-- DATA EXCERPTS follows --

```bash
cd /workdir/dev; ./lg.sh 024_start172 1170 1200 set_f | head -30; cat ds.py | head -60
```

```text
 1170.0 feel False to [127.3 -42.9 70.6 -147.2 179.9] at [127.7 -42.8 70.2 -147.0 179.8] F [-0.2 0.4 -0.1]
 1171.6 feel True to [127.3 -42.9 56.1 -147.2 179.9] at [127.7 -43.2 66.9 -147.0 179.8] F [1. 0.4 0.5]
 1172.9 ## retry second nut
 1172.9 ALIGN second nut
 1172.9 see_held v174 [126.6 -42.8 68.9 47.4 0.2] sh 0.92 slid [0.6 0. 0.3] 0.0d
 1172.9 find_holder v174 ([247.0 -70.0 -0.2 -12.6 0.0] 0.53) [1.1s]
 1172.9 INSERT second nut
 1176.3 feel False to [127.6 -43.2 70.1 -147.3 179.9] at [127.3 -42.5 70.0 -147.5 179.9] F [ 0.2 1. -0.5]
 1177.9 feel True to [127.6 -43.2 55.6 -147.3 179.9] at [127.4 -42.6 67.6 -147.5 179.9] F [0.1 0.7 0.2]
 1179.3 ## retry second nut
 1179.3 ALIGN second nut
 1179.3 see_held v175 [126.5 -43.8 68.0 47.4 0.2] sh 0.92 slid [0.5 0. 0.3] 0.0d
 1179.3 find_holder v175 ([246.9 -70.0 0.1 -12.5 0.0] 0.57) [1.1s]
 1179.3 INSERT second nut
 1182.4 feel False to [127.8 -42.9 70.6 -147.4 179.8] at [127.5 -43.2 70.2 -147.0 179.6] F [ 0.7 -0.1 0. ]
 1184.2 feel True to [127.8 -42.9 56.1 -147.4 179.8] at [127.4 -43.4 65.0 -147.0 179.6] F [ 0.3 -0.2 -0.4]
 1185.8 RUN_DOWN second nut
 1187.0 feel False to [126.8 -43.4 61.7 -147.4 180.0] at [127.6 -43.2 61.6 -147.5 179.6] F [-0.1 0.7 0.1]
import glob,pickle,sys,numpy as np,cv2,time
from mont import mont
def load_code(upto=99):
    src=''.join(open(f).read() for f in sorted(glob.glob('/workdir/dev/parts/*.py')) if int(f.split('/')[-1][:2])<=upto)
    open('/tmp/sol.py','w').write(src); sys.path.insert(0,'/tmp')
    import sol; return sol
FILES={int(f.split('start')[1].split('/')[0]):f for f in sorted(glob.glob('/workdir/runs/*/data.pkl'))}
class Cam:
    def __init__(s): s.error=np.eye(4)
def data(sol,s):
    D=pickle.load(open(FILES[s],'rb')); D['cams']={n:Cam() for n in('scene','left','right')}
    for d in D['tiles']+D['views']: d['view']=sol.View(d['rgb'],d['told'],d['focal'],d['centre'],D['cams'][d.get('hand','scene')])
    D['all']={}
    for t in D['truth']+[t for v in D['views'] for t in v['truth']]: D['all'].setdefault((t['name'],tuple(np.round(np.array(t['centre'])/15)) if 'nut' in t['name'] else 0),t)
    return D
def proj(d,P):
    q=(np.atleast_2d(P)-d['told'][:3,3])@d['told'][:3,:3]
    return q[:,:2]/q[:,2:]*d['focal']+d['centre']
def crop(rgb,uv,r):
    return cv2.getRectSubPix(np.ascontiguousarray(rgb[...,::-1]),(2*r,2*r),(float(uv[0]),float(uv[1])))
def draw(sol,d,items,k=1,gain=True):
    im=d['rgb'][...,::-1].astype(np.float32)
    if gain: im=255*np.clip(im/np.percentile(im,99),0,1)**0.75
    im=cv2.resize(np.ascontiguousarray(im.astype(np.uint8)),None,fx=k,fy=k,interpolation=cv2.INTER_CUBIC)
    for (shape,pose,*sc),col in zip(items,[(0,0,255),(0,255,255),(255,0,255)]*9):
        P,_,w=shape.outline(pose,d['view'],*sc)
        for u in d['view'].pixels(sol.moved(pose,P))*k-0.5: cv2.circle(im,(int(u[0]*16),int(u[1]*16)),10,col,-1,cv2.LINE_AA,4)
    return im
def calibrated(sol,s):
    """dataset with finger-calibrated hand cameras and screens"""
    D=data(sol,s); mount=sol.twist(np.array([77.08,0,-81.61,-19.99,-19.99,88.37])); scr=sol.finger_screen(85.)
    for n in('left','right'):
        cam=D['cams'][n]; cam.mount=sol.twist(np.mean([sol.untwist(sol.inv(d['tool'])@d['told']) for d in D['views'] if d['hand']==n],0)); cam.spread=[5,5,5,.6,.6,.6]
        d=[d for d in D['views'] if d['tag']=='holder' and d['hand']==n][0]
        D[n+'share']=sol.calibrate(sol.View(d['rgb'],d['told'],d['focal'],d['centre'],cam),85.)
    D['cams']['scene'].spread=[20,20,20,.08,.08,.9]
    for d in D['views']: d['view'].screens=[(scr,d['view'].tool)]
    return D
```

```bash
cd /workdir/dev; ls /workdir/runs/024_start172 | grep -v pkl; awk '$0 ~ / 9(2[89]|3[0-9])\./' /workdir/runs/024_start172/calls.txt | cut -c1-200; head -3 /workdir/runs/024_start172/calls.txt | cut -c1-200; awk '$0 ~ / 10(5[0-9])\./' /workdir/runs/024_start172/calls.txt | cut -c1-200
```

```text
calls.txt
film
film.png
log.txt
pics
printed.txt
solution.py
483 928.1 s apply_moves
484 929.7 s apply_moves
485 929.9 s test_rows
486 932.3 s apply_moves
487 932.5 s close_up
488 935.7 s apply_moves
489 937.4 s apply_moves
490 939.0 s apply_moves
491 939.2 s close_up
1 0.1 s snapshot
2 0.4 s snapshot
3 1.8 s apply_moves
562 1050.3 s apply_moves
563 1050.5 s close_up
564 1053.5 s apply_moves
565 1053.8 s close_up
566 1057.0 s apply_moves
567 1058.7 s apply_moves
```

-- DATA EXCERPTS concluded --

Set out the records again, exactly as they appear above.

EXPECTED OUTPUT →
```bash
cd /workdir/dev; ./lg.sh 024_start172 1170 1200 set_f | head -30; cat ds.py | head -60
```

```text
 1170.0 feel False to [127.3 -42.9 70.6 -147.2 179.9] at [127.7 -42.8 70.2 -147.0 179.8] F [-0.2 0.4 -0.1]
 1171.6 feel True to [127.3 -42.9 56.1 -147.2 179.9] at [127.7 -43.2 66.9 -147.0 179.8] F [1. 0.4 0.5]
 1172.9 ## retry second nut
 1172.9 ALIGN second nut
 1172.9 see_held v174 [126.6 -42.8 68.9 47.4 0.2] sh 0.92 slid [0.6 0. 0.3] 0.0d
 1172.9 find_holder v174 ([247.0 -70.0 -0.2 -12.6 0.0] 0.53) [1.1s]
 1172.9 INSERT second nut
 1176.3 feel False to [127.6 -43.2 70.1 -147.3 179.9] at [127.3 -42.5 70.0 -147.5 179.9] F [ 0.2 1. -0.5]
 1177.9 feel True to [127.6 -43.2 55.6 -147.3 179.9] at [127.4 -42.6 67.6 -147.5 179.9] F [0.1 0.7 0.2]
 1179.3 ## retry second nut
 1179.3 ALIGN second nut
 1179.3 see_held v175 [126.5 -43.8 68.0 47.4 0.2] sh 0.92 slid [0.5 0. 0.3] 0.0d
 1179.3 find_holder v175 ([246.9 -70.0 0.1 -12.5 0.0] 0.57) [1.1s]
 1179.3 INSERT second nut
 1182.4 feel False to [127.8 -42.9 70.6 -147.4 179.8] at [127.5 -43.2 70.2 -147.0 179.6] F [ 0.7 -0.1 0. ]
 1184.2 feel True to [127.8 -42.9 56.1 -147.4 179.8] at [127.4 -43.4 65.0 -147.0 179.6] F [ 0.3 -0.2 -0.4]
 1185.8 RUN_DOWN second nut
 1187.0 feel False to [126.8 -43.4 61.7 -147.4 180.0] at [127.6 -43.2 61.6 -147.5 179.6] F [-0.1 0.7 0.1]
import glob,pickle,sys,numpy as np,cv2,time
from mont import mont
def load_code(upto=99):
    src=''.join(open(f).read() for f in sorted(glob.glob('/workdir/dev/parts/*.py')) if int(f.split('/')[-1][:2])<=upto)
    open('/tmp/sol.py','w').write(src); sys.path.insert(0,'/tmp')
    import sol; return sol
FILES={int(f.split('start')[1].split('/')[0]):f for f in sorted(glob.glob('/workdir/runs/*/data.pkl'))}
class Cam:
    def __init__(s): s.error=np.eye(4)
def data(sol,s):
    D=pickle.load(open(FILES[s],'rb')); D['cams']={n:Cam() for n in('scene','left','right')}
    for d in D['tiles']+D['views']: d['view']=sol.View(d['rgb'],d['told'],d['focal'],d['centre'],D['cams'][d.get('hand','scene')])
    D['all']={}
    for t in D['truth']+[t for v in D['views'] for t in v['truth']]: D['all'].setdefault((t['name'],tuple(np.round(np.array(t['centre'])/15)) if 'nut' in t['name'] else 0),t)
    return D
def proj(d,P):
    q=(np.atleast_2d(P)-d['told'][:3,3])@d['told'][:3,:3]
    return q[:,:2]/q[:,2:]*d['focal']+d['centre']
def crop(rgb,uv,r):
    return cv2.getRectSubPix(np.ascontiguousarray(rgb[...,::-1]),(2*r,2*r),(float(uv[0]),float(uv[1])))
def draw(sol,d,items,k=1,gain=True):
    im=d['rgb'][...,::-1].astype(np.float32)
    if gain: im=255*np.clip(im/np.percentile(im,99),0,1)**0.75
    im=cv2.resize(np.ascontiguousarray(im.astype(np.uint8)),None,fx=k,fy=k,interpolation=cv2.INTER_CUBIC)
    for (shape,pose,*sc),col in zip(items,[(0,0,255),(0,255,255),(255,0,255)]*9):
        P,_,w=shape.outline(pose,d['view'],*sc)
        for u in d['view'].pixels(sol.moved(pose,P))*k-0.5: cv2.circle(im,(int(u[0]*16),int(u[1]*16)),10,col,-1,cv2.LINE_AA,4)
    return im
def calibrated(sol,s):
    """dataset with finger-calibrated hand cameras and screens"""
    D=data(sol,s); mount=sol.twist(np.array([77.08,0,-81.61,-19.99,-19.99,88.37])); scr=sol.finger_screen(85.)
    for n in('left','right'):
        cam=D['cams'][n]; cam.mount=sol.twist(np.mean([sol.untwist(sol.inv(d['tool'])@d['told']) for d in D['views'] if d['hand']==n],0)); cam.spread=[5,5,5,.6,.6,.6]
        d=[d for d in D['views'] if d['tag']=='holder' and d['hand']==n][0]
        D[n+'share']=sol.calibrate(sol.View(d['rgb'],d['told'],d['focal'],d['centre'],cam),85.)
    D['cams']['scene'].spread=[20,20,20,.08,.08,.9]
    for d in D['views']: d['view'].screens=[(scr,d['view'].tool)]
    return D
```

```bash
cd /workdir/dev; ls /workdir/runs/024_start172 | grep -v pkl; awk '$0 ~ / 9(2[89]|3[0-9])\./' /workdir/runs/024_start172/calls.txt | cut -c1-200; head -3 /workdir/runs/024_start172/calls.txt | cut -c1-200; awk '$0 ~ / 10(5[0-9])\./' /workdir/runs/024_start172/calls.txt | cut -c1-200
```

```text
calls.txt
film
film.png
log.txt
pics
printed.txt
solution.py
483 928.1 s apply_moves
484 929.7 s apply_moves
485 929.9 s test_rows
486 932.3 s apply_moves
487 932.5 s close_up
488 935.7 s apply_moves
489 937.4 s apply_moves
490 939.0 s apply_moves
491 939.2 s close_up
1 0.1 s snapshot
2 0.4 s snapshot
3 1.8 s apply_moves
562 1050.3 s apply_moves
563 1050.5 s close_up
564 1053.5 s apply_moves
565 1053.8 s close_up
566 1057.0 s apply_moves
567 1058.7 s apply_moves
```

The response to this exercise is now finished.